② 技術革新の速い現代社会においては自社技術だけでは製品開発はできない。産学協同での製品開発を行っている。大学では様々な素晴らしい技術が開発されているが、その技術を何に使うかという製品化とどこに販売するかという点に関しては企業に一日の長がある。いい技術があると思えば、積極的に大学を訪問しますと玉川社長。
③ 最後に知的財産権で開発にかかわったメンバーの権利をしっかり守ること。これも大事な点です。
明るく元気な組織づくり
次に玉川社長の組織づくりの考え方はどのようなものですか?とお聞きしました。
まず組織は社員みんなが明るく元気であるというのが一番大事だと。疲れた顔をしていてはお客様を満足させることはできないでしょと玉川社長。それぞれの人間の能力にはそれほど大きな差はない。能力より執念のある者のほうが成果を上げる。だから“すぐやる”、“必ずやる”、“できるまでやる”という事を社内で言い続けているのだそうです。
組織・人事の運営に関しては
① 男女、学歴、年齢など格差を設けず実力主義の組織にする。
② 幹部・社員の悪いところではなく、いい所を探して、適材適所の配置を行う。
③ 過去の経歴や実績にとらわれず将来性や可能性から考える。
④ 社長・幹部から率先垂範することにより社員一人一人の道徳性を高める。
⑤ 不正のできない予防システムをつくり、組織内に罪人をつくらない。
⑥ 会社として何事にも真面目に地味に取り組み信用を築くこと
まだまだ出来ていませんがこういった点を心掛けていますとおっしゃる玉川社長。
最後に“ウチは卸売ではなくメーカーなので、
・自社で製造する
・自社で販売する
・自社で開発する
という3つを会社全体が連帯してやってきたのがよかったのだと思います“とおっしゃる玉川社長。

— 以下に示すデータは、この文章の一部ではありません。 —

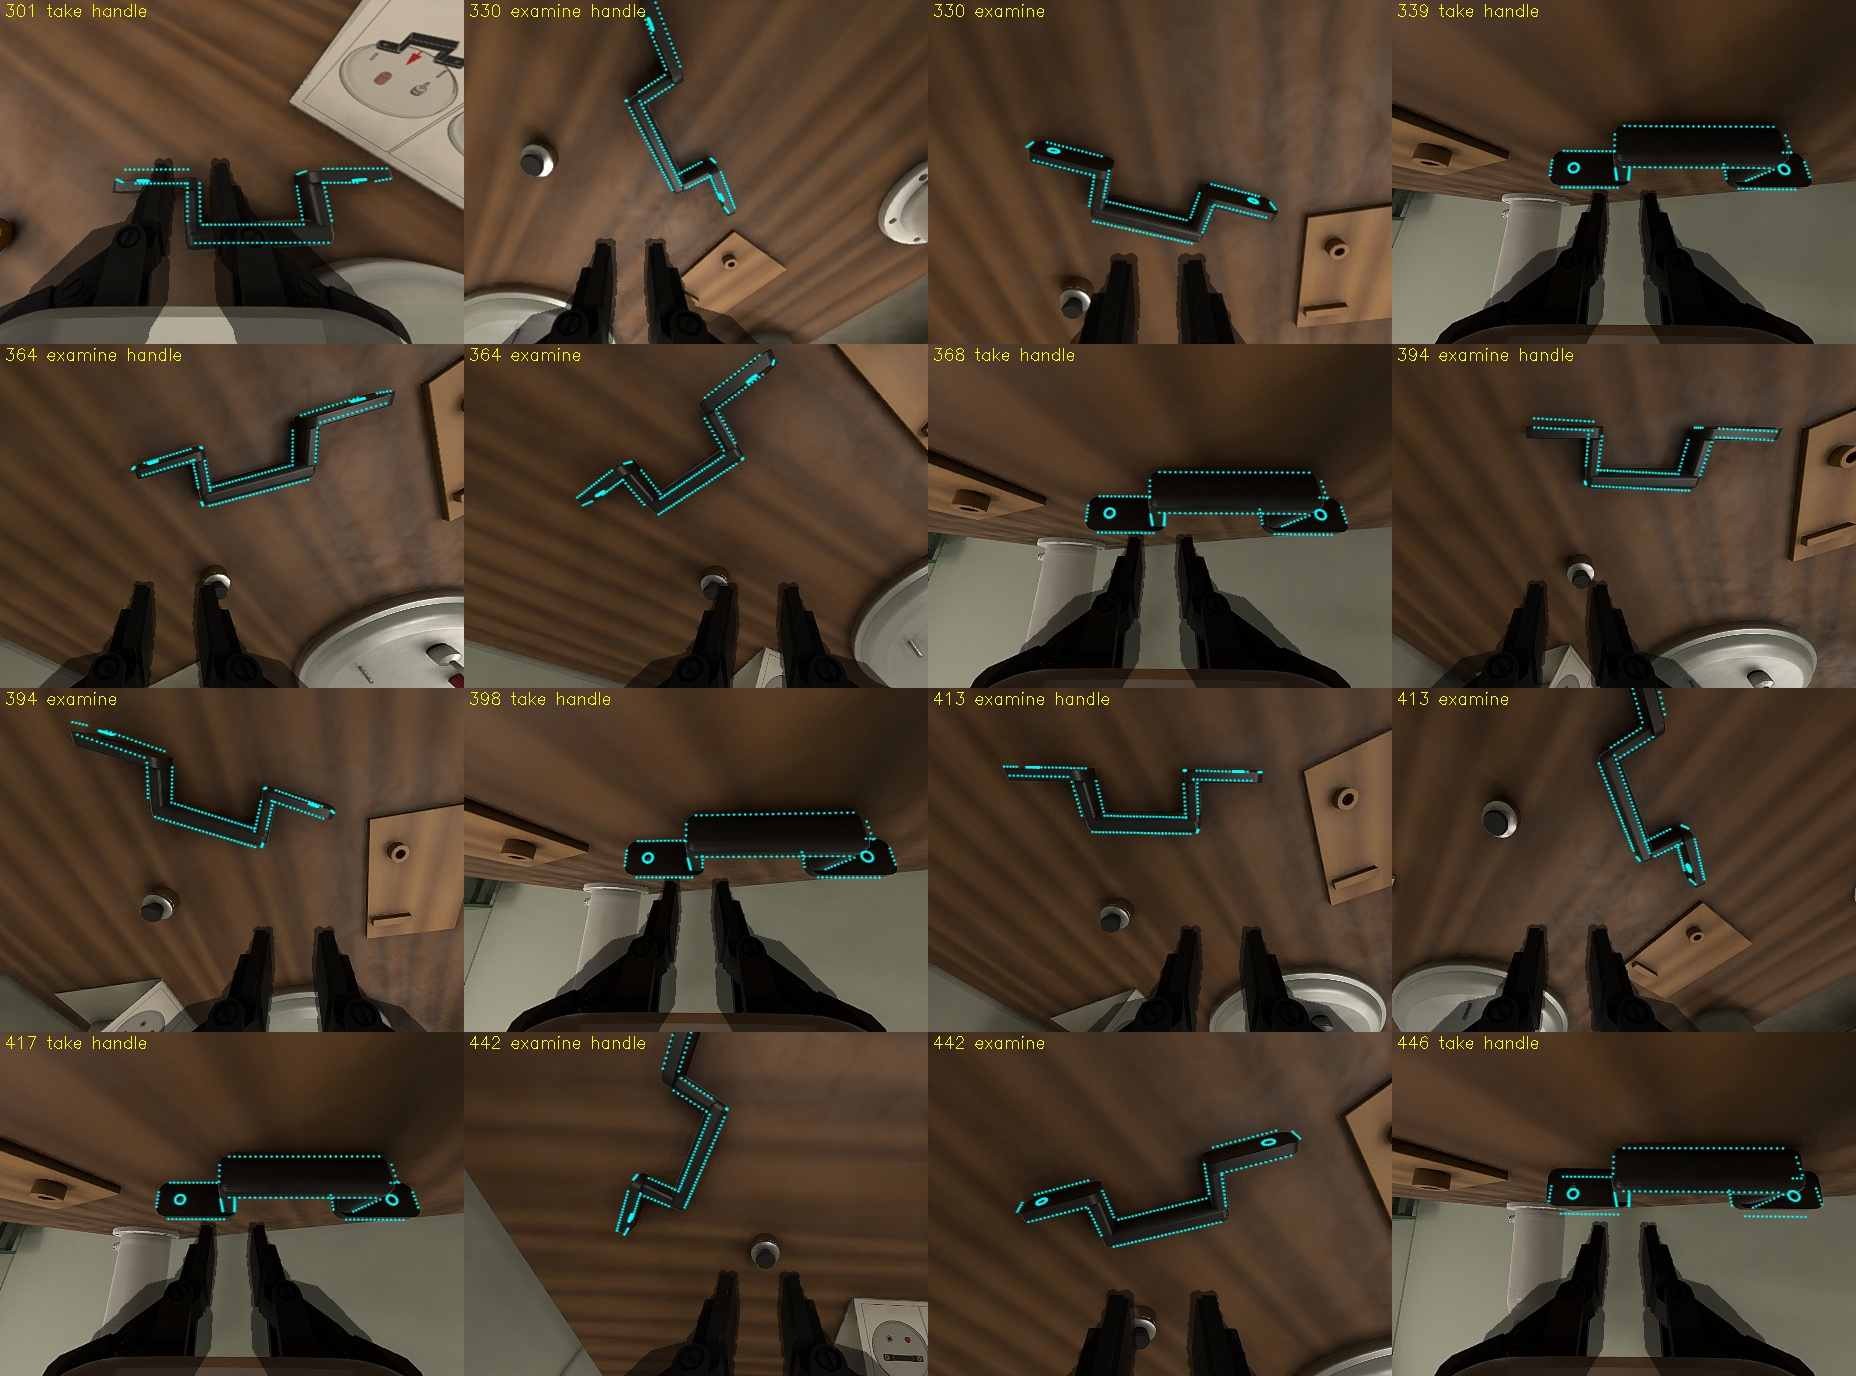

強い信頼関係のもと、他社とさまざまな協力・協働はするけれども、けっしてどこにも依存しない“自律企業”。そして積極的に自分から仕掛けていく“主体企業”。この2つが玉川衛材株式会社を訪問させて頂いて私が受けた印象です。玉川幸彦社長は4代目、玉川衛材株式会社は今年で創業110年の老舗でもあります。これからまたまだその歴史は長く続きそうです。